Una manifestazione a sostegno dell'integrazione della Moldavia nell'Unione Europea, lo scorso anno a Chișinău (AP/Aurel Obreja)

Una manifestazione a sostegno dell’ingresso della Moldavia nell’Unione Europea, lo scorso anno a Chișinău (AP/Aurel Obreja)

Le divisioni tra i credenti ortodossi moldavi riproducono, in chiave religiosa, le divisioni che esistono all’interno della società moldava. Come per altre repubbliche ex sovietiche, la Moldavia oggi è molto divisa tra chi è a favore di una rapida integrazione nell’Unione Europea (la maggioranza della popolazione, secondo un recente sondaggio) e chi, al contrario, è favorevole a mantenere rapporti più stretti con la Russia.

Il 90 per cento dei moldavi, secondo l’ultimo censimento, si dichiara cristiano ortodosso. Secondo molti osservatori, le divisioni della comunità ortodossa in Moldavia avranno delle conseguenze importanti, dal momento che le autorità religiose hanno ancora molta influenza ed è prevedibile che avranno un ruolo importante in vista delle prossime, importanti elezioni.

A ottobre i moldavi voteranno per eleggere il proprio presidente e in un referendum sull’integrazione europea della Moldavia. Il prossimo anno sono anche previste le elezioni parlamentari. Sono tutte votazioni che non hanno un esito scontato. Il partito filoeuropeo della presidente Maia Sandu (il Partito di Azione e di Solidarietà che al momento è al governo nel paese) gode di un ampio sostegno, ma i partiti filorussi attivi in Moldavia cercheranno di ostacolare il processo di integrazione europea, con il probabile sostegno della Russia. Hanno già chiesto ai propri elettori di boicottare il referendum, con l’obiettivo di ridurre l’affluenza degli e quindi ridimensionare il valore di una possibile vittoria dei sostenitori dell’integrazione.

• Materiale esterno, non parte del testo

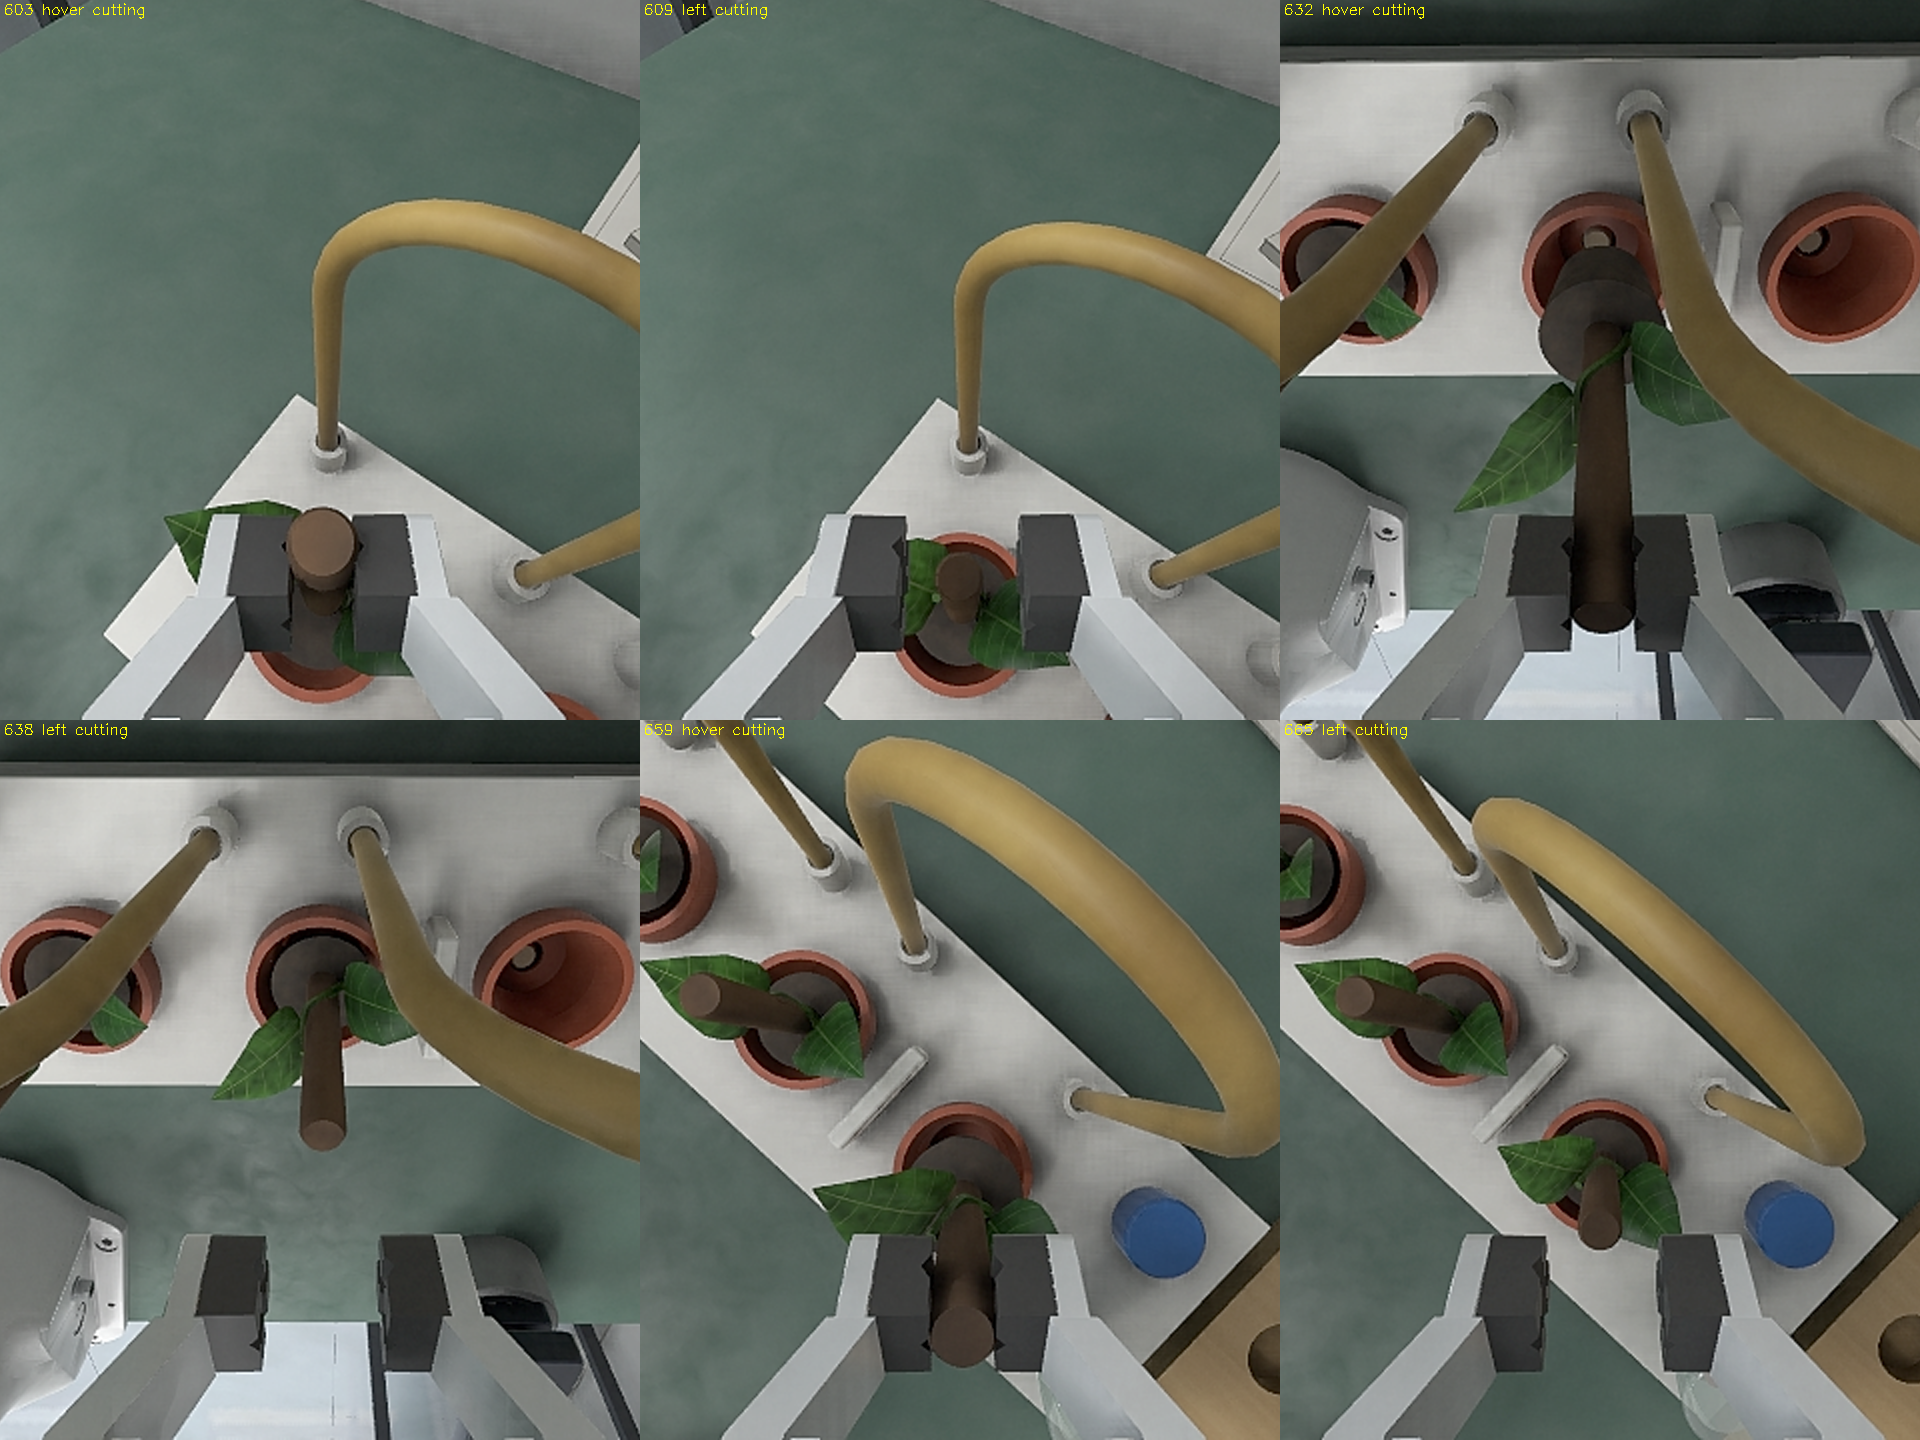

In questa situazione delicata secondo Laurențiu Pleșca, esperto di politica moldava e ricercatore per il German Marshall Fund, «le posizioni del clero ortodosso potranno influenzare le preferenze degli elettori. L’autorità morale della Chiesa, e il suo radicamento profondo nelle comunità, la rendono un importante attore politico».